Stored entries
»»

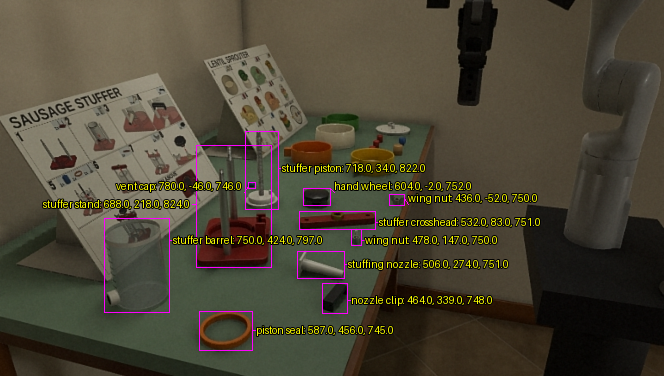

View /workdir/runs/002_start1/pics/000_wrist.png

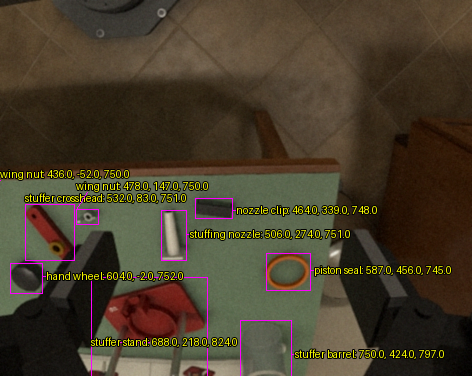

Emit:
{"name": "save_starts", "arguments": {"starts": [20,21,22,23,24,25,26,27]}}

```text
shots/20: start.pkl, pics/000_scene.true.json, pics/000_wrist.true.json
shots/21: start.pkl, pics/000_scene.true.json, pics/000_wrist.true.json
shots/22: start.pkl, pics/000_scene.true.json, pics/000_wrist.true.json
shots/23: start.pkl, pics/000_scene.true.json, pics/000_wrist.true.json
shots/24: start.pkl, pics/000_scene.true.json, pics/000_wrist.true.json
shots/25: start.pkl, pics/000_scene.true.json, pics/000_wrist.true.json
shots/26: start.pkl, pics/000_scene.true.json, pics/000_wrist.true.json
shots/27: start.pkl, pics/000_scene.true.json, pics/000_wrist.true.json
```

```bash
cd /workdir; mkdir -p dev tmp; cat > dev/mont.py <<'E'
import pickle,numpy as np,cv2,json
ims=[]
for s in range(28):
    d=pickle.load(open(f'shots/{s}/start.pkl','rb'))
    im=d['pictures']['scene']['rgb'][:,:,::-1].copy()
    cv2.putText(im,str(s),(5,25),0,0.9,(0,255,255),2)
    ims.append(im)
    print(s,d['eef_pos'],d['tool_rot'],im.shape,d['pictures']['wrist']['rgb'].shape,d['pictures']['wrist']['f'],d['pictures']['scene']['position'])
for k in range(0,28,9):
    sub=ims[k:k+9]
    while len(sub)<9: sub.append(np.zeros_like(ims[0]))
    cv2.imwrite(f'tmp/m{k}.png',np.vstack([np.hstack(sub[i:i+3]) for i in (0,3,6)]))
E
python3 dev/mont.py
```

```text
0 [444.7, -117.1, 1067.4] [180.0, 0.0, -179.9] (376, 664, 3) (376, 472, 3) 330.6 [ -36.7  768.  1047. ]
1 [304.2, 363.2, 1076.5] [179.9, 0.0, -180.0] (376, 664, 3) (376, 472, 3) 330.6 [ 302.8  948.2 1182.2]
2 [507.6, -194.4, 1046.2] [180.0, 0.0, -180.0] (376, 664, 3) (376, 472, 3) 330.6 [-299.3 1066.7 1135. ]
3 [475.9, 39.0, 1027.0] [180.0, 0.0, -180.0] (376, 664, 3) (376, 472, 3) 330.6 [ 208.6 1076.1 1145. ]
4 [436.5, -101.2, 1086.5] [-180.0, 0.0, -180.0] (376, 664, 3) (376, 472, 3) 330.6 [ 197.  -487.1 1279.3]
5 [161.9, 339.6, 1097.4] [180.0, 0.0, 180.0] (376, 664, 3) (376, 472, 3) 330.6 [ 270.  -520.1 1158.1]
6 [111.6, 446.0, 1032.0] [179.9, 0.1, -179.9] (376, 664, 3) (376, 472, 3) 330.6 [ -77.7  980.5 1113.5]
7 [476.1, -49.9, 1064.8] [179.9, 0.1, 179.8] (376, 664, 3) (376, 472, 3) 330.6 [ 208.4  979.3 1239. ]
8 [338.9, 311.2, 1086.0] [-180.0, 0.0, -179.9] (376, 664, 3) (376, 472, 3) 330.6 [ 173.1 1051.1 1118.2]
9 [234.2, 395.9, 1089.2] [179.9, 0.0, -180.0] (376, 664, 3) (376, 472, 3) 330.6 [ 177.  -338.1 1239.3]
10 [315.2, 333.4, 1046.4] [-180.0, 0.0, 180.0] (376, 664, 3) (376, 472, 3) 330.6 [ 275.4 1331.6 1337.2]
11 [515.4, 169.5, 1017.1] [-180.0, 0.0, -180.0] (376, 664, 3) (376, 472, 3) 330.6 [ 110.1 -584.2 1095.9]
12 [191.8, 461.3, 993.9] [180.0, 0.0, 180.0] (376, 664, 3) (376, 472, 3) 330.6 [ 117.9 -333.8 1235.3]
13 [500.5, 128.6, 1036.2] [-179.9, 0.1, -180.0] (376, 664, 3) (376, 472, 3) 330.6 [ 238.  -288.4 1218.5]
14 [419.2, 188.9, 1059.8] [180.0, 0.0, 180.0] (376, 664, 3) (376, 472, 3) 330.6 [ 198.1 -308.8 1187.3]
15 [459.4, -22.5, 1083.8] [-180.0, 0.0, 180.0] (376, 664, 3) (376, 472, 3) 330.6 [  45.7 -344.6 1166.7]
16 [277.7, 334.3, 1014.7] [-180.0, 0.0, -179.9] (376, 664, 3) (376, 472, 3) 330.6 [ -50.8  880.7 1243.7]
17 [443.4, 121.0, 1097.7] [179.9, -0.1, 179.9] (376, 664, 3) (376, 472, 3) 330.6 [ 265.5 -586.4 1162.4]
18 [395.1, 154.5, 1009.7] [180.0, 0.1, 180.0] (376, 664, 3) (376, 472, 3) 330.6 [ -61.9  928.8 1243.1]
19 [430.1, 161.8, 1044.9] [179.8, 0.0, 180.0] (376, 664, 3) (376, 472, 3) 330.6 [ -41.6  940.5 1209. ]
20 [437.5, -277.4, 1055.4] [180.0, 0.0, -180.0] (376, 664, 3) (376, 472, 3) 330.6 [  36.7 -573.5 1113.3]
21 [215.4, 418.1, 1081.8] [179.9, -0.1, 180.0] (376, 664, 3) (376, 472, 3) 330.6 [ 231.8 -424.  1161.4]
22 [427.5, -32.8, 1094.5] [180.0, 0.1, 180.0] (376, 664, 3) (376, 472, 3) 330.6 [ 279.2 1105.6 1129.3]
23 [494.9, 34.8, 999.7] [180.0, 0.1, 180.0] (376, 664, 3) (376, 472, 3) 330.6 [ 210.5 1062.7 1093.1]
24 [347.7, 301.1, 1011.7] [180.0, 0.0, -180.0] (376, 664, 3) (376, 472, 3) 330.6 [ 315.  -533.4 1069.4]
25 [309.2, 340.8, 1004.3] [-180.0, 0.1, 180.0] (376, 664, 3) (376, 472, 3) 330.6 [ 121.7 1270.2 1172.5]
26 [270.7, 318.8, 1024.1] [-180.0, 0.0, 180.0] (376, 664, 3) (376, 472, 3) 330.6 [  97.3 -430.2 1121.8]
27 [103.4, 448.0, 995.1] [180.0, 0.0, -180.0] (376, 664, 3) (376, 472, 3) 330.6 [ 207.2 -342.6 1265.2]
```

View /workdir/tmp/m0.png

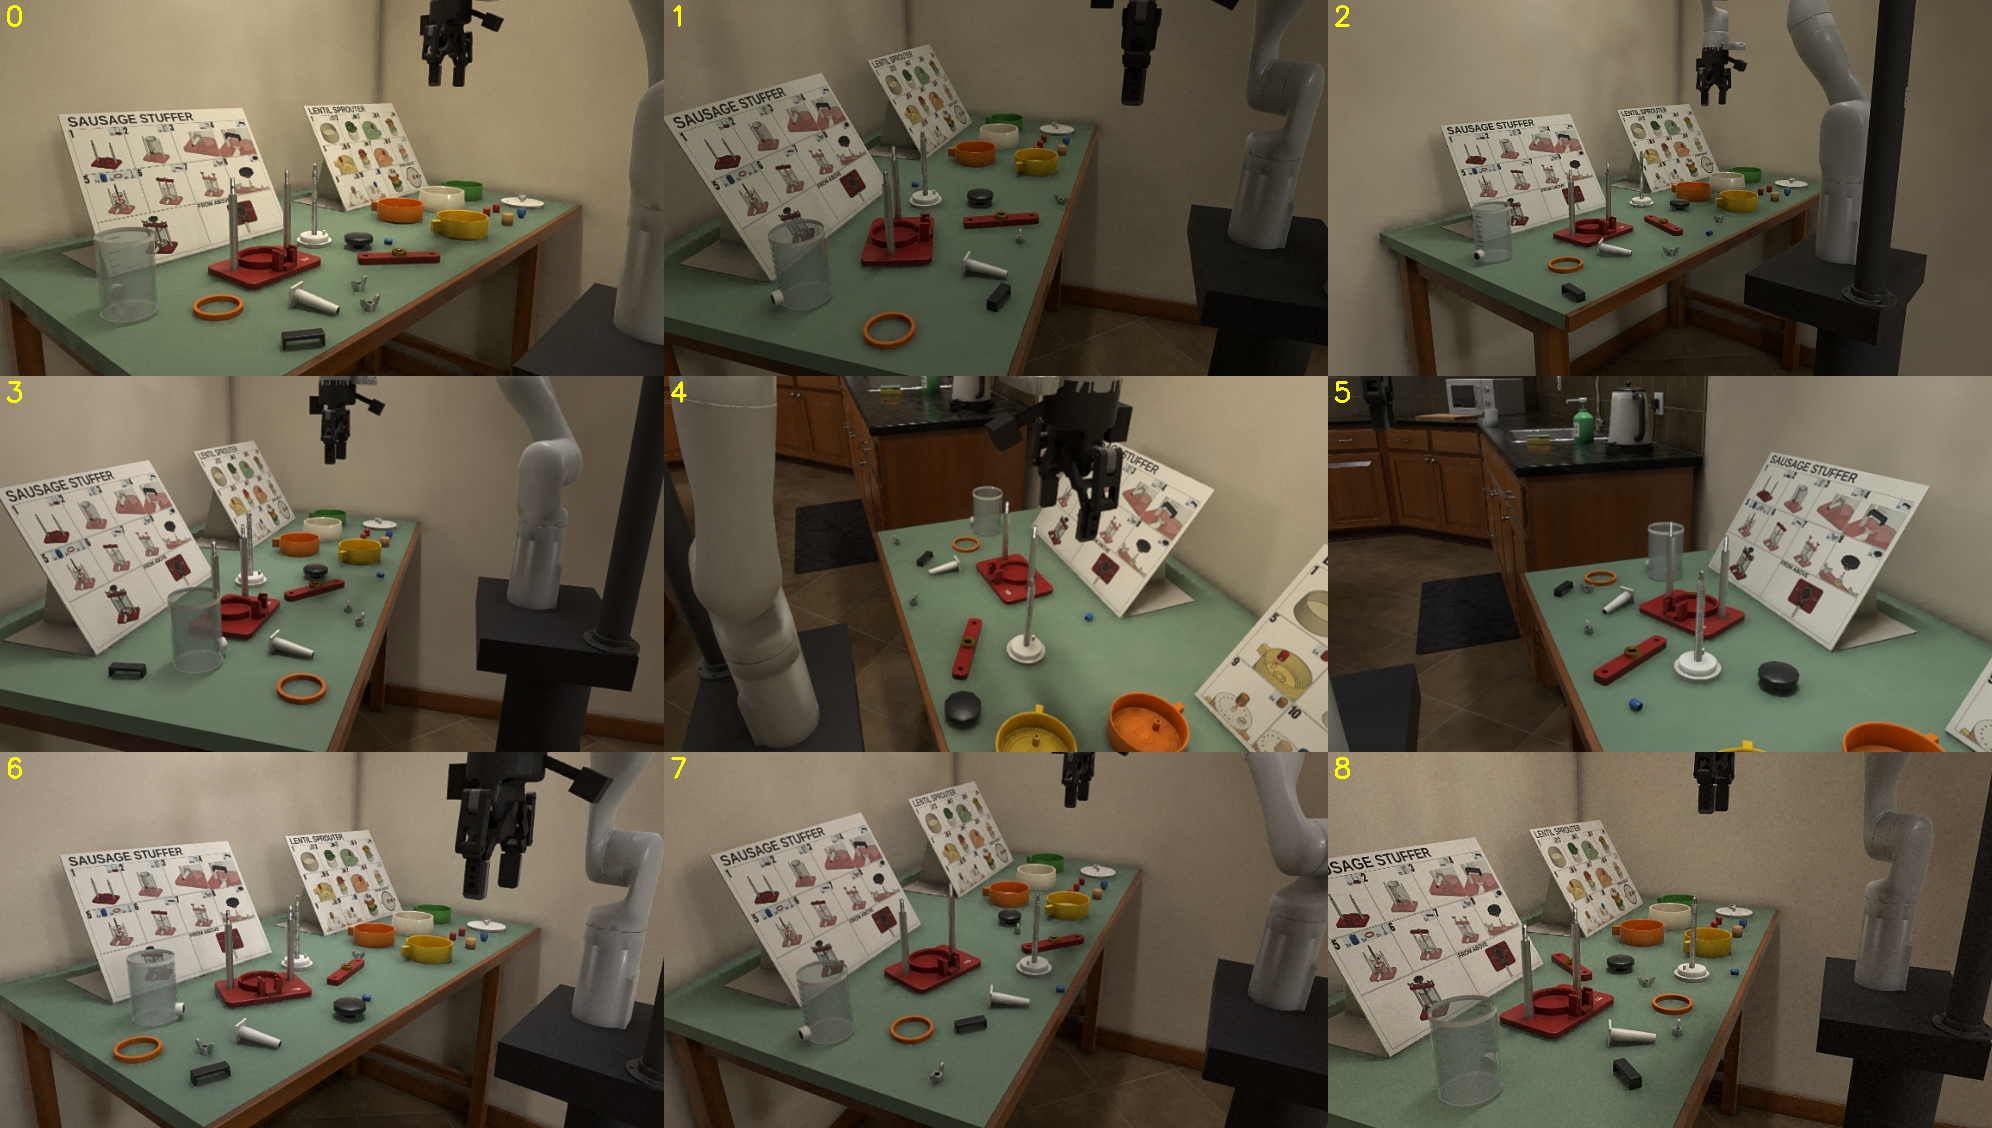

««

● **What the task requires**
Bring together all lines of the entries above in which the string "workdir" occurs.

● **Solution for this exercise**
View /workdir/runs/002_start1/pics/000_wrist.png
cd /workdir; mkdir -p dev tmp; cat > dev/mont.py <<'E'
View /workdir/tmp/m0.png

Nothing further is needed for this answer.